Got it.. If you have say a charge sitting on a table and you go to a freely falling local frame so the charge accelerates upwards the field outside this local frame still resides in a gravitational field. Its not inertial and Maxwell's equations don't strictly apply - you need GR.

Thanks
Bill
 
Hi,

I am not sure if I got the question and your conclusion right...

If you regard for example a single accelerated particle you can first get to the Larmor formula (non-relativistic). Elementary particles can accellerate hellacious, so you can formulate this in a SRT way. See J.D. Jackson, chapter 14 - which is needed in particle accelerators.

GRT is not needed here in any way. Naturally you can write the Maxwell equations in a GRT way which look the same as the SRT ones if you use the coordinate free language (differential forms). Nevertheless, the standard radiation you observe has nothing to do with this.
The GRT part would be interesting if you watch as a free falling observer a charged particle itself free falling in your reference frame. Is this case you would measure the acceleration relative to your position - which is an higher order effect depending purely from the curvature - which is normally very very small. Jens
 
bhobba said:
I have often wondered why, when you consider the equivalence principle, accelerated charges radiate.

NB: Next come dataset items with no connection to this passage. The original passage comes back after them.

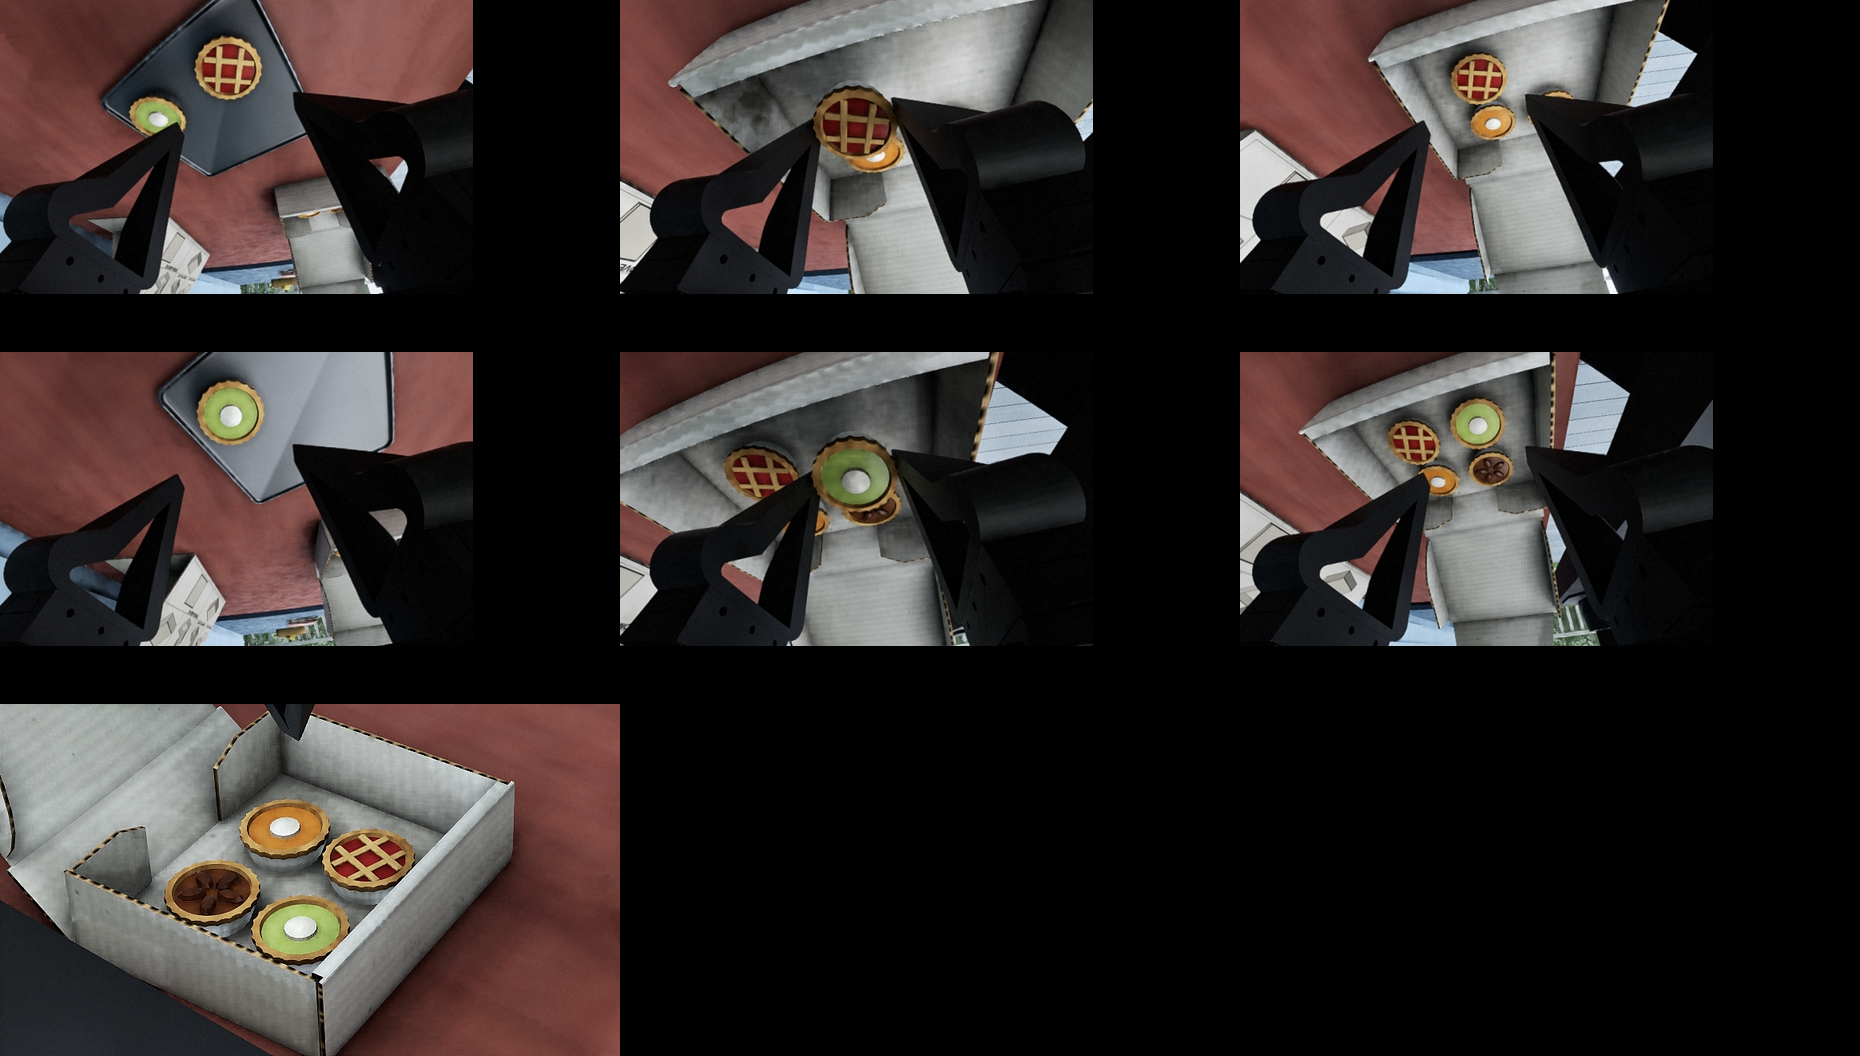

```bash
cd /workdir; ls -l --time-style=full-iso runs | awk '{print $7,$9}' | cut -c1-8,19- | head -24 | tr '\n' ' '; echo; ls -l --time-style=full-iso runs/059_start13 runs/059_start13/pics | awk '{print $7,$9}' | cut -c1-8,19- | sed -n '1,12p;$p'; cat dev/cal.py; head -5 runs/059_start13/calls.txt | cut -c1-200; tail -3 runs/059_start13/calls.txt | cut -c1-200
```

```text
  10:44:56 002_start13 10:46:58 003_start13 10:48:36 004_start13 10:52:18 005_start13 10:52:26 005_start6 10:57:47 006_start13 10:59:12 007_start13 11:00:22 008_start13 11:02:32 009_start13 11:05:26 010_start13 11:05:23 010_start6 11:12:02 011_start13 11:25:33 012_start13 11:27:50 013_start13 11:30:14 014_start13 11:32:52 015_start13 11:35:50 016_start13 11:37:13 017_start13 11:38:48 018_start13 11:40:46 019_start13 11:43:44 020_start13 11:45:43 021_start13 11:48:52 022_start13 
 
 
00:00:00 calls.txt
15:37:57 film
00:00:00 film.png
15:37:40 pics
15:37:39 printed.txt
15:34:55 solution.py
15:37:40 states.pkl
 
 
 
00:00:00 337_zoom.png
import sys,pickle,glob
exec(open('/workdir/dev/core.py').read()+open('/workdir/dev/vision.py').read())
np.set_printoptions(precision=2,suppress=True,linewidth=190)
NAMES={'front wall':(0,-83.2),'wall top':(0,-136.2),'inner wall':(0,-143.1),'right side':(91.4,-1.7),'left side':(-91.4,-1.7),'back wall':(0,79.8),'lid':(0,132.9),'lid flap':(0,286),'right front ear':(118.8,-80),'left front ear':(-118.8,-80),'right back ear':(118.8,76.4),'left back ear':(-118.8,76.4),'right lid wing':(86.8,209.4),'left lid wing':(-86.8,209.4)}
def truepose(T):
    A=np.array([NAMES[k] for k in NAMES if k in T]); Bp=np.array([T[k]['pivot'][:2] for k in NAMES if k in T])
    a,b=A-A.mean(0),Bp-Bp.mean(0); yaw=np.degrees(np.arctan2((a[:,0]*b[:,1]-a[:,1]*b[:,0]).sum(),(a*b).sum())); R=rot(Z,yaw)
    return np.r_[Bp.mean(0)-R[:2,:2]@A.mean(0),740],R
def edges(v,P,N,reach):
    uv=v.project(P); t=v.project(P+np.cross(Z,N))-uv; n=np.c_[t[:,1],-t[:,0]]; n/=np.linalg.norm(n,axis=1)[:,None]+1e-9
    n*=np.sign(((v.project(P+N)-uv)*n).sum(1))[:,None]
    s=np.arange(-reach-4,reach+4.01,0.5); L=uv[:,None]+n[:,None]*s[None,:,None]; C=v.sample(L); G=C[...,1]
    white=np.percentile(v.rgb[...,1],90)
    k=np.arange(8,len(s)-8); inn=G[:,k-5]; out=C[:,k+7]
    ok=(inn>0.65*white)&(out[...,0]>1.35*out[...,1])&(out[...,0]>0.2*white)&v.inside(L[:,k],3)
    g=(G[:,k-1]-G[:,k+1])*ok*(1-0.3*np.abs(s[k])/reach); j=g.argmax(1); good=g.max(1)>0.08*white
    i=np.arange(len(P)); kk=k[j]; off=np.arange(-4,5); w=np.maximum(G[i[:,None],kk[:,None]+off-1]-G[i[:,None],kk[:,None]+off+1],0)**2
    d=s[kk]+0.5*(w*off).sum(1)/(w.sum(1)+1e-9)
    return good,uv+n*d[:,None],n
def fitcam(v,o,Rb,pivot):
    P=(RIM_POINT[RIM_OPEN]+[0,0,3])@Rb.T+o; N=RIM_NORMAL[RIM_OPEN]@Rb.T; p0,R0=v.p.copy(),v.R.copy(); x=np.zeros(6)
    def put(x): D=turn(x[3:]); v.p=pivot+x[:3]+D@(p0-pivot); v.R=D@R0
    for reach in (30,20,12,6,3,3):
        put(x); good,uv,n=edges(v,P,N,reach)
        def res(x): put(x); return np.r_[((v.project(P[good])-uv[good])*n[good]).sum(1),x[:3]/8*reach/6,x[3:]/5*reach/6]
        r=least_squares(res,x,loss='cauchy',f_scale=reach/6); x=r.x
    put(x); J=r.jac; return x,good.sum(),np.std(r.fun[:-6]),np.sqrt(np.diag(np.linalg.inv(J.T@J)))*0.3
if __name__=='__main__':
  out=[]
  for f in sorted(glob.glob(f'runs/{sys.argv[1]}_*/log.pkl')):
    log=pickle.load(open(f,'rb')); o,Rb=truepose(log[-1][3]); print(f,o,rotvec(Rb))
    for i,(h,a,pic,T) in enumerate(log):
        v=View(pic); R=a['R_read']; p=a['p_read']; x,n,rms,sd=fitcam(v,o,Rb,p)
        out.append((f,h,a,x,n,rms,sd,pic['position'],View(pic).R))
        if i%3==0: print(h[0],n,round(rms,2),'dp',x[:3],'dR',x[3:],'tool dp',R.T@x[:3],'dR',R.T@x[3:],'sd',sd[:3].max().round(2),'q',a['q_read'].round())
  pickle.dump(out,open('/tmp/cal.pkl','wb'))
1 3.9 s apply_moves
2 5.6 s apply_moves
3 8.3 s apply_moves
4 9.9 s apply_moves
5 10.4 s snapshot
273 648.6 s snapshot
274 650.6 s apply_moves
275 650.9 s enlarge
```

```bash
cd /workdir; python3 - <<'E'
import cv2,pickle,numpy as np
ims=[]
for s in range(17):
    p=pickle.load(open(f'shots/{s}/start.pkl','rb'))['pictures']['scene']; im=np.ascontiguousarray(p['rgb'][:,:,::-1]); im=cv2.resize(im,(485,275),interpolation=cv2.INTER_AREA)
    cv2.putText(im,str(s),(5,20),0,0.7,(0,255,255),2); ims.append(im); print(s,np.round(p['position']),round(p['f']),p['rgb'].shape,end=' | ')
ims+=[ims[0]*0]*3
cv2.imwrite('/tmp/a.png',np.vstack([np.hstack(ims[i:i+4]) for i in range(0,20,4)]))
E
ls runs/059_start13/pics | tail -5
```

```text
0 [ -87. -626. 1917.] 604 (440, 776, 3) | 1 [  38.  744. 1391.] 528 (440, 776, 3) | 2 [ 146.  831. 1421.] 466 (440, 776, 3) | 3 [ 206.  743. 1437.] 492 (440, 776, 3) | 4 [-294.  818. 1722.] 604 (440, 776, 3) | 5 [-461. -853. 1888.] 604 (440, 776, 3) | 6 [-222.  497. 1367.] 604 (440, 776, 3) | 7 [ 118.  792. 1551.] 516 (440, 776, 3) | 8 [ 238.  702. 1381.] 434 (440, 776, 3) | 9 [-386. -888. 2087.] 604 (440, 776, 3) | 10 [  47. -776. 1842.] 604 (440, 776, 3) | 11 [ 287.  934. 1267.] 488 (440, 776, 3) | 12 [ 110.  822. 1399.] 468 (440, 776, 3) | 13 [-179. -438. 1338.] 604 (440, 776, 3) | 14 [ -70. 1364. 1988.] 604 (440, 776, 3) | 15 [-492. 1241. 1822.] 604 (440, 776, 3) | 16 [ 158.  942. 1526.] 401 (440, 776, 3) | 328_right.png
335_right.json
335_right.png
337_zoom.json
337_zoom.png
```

Its not something the EM books I have read seem to actually address.

Anyone know the answer or is it tied up with weird stuff like runaway solutions to the Lorentz-Dirac equation that really requires QED.

Thanks
Bill
I wonder if the animation at the following URL will be helpful: http://www.tapir.caltech.edu/~teviet/Waves/empulse.html
It is based on the radiation mechanism proposed by J J Thompson.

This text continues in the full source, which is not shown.